А потом диалог, если вчитаться в него внимательно, какое-то время (до того, как городничий дает Хлестакову деньги и тот их берет) строится у Гоголя так, что каждый слушает лишь себя, притом что отдельные слова из реплик собеседника это свое подтверждают. Городничий, например, предлагает Ивану Александровичу переменить квартиру, а тому чудится, и закономерно чудится, намек на тюрьму, и он обороняется: «Я служу в Петербурге…» Петербург же в свою очередь вызывает у городничего реплику: «…все рассказали проклятые купцы». А Хлестаков, чтобы не идти в кутузку, кричит, что дойдет до министра. Вот тогда городничий и не выдерживает — падает на колени, и ему является фантом. И его он не удивил, и нас в этот момент тоже: все может быть…

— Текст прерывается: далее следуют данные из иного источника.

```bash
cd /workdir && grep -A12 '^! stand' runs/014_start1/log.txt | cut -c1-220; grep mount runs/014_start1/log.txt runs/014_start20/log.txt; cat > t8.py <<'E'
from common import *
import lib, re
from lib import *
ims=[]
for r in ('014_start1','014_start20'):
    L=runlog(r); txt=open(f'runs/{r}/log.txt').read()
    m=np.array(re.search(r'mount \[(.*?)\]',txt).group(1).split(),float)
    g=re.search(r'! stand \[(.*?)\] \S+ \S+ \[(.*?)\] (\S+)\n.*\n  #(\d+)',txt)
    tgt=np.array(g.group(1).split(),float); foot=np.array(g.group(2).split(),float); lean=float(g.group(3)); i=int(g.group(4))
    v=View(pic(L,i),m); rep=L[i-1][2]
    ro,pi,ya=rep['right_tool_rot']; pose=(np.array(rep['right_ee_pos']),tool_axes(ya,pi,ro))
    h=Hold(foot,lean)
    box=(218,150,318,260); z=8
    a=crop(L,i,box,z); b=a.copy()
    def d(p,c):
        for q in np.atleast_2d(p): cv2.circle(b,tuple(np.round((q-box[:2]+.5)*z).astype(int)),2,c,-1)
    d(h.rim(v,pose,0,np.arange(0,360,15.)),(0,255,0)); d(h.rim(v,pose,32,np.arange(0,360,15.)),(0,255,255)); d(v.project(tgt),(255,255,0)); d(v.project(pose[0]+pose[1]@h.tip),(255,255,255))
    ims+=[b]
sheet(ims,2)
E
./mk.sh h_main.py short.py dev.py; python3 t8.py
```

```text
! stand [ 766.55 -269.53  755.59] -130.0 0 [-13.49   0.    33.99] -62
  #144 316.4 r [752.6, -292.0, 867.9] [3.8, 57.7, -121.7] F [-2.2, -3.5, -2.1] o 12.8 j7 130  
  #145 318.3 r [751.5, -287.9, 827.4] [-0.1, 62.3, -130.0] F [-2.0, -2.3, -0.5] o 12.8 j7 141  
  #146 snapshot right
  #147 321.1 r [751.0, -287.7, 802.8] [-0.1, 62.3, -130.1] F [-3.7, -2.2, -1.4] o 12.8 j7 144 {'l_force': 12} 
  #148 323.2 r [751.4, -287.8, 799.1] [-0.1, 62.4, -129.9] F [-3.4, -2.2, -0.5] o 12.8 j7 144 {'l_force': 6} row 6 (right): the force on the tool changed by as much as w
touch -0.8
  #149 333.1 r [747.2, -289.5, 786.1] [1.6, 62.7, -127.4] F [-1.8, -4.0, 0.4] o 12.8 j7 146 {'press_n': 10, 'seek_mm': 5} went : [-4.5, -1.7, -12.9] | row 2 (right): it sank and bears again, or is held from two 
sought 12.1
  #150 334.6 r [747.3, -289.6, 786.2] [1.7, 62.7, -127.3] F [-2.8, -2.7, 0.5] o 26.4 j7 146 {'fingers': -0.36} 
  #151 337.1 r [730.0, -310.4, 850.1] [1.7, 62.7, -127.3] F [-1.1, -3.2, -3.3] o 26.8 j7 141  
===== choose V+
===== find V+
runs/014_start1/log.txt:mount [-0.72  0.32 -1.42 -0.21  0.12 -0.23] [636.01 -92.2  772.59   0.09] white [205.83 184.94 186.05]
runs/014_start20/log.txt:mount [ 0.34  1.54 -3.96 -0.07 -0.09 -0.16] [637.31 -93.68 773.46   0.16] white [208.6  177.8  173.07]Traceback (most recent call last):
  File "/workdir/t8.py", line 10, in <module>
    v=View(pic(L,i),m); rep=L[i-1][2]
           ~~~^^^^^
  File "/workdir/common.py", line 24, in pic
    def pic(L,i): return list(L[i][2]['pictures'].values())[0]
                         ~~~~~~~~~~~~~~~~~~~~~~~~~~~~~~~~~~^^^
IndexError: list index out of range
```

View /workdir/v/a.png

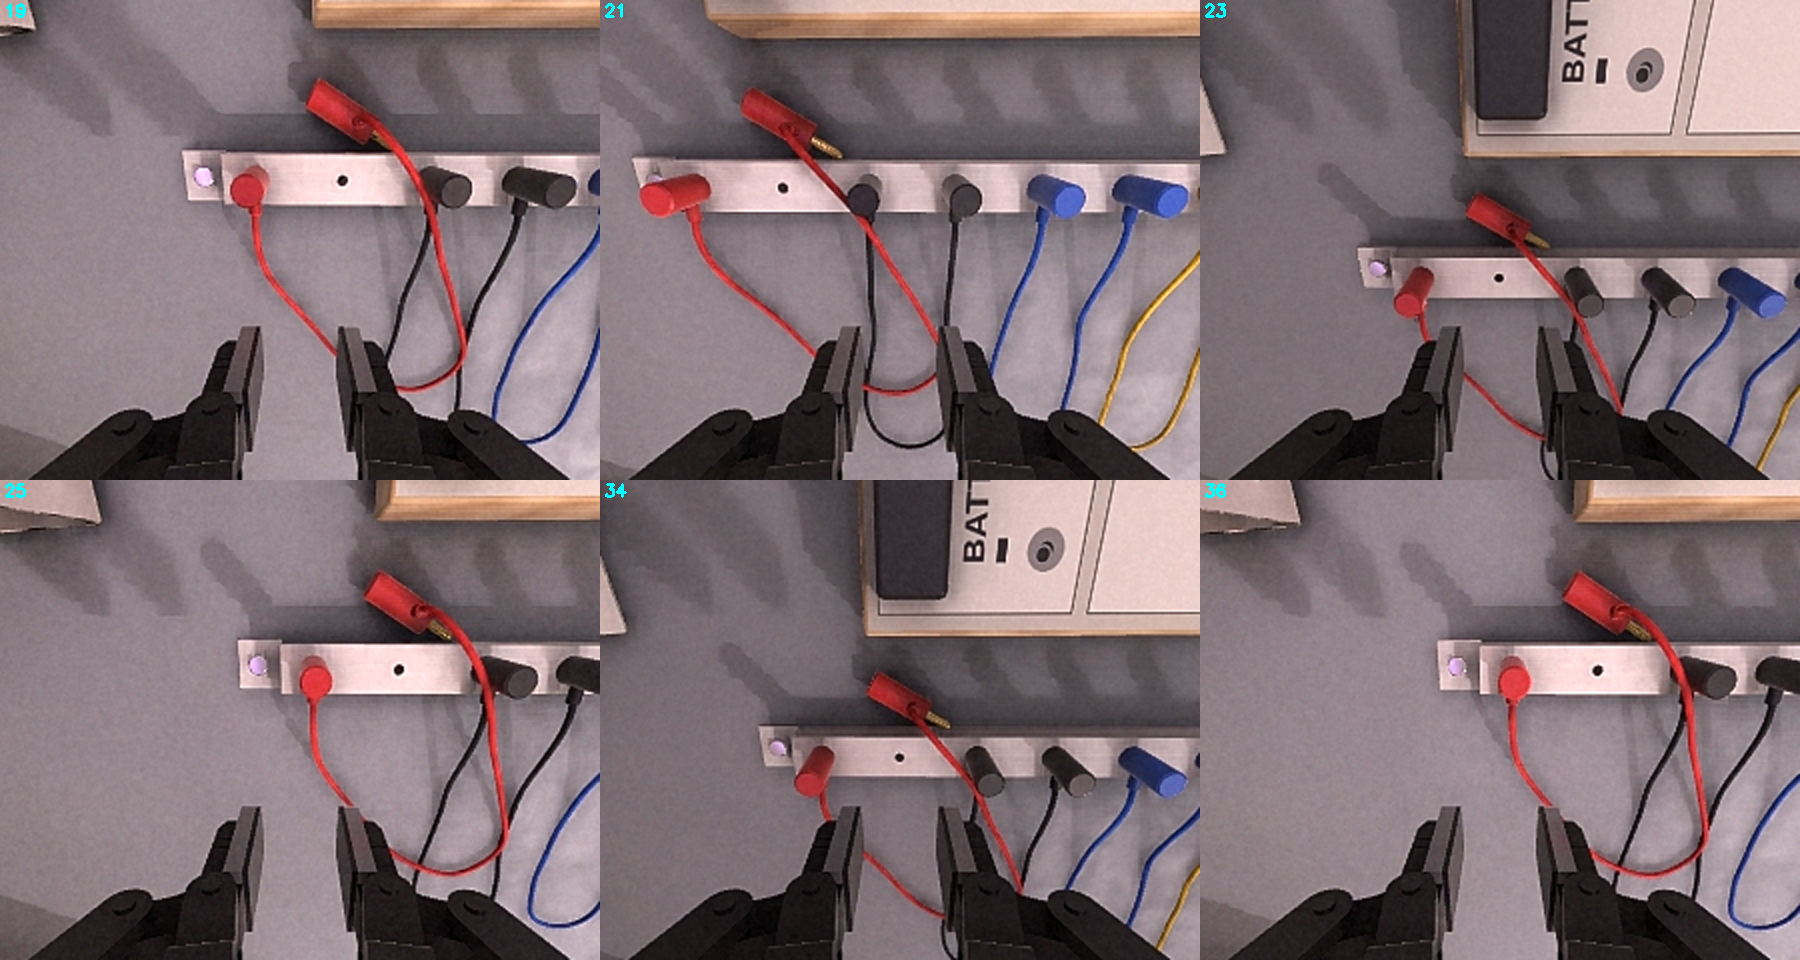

А дальнейшее Антон Антонович воспринимал уже как игру ревизора, не желающего открывать свое инкогнито. У Лаврова же от перемены обстоятельств меняется и задача: первая (с которой он шел) — была разузнать; вторая — дать взятку. В чудодейственной силе последней он нисколько не сомневается, к тому же у него появился шанс взятку эту всучить. Приезжий молод, не соврал Бобчинский, а «молодого скорее пронюхаешь…весь наверху».
Конец сцены строится импровизационно, хотя импровизацию, что само собой разумеется, после будут закреплять. Закреплять то, что режиссеру представится верным. Про Басилашвили он говорит, что пока много случайного, что же касается Лаврова, то к нему замечаний нет. У него, как и в первом акте, в процессе работы возникают детали емкие и неожиданные. Это потом, на спектакле, особенно на таком спектакле, что играется долго, актер лишь вызывает в себе ранее найденное состояние; сейчас же, на репетиции, он в состоянии персонажа пребывает. В том, разумеется, случае «пребывает», если есть готовность к работе и удача в ней.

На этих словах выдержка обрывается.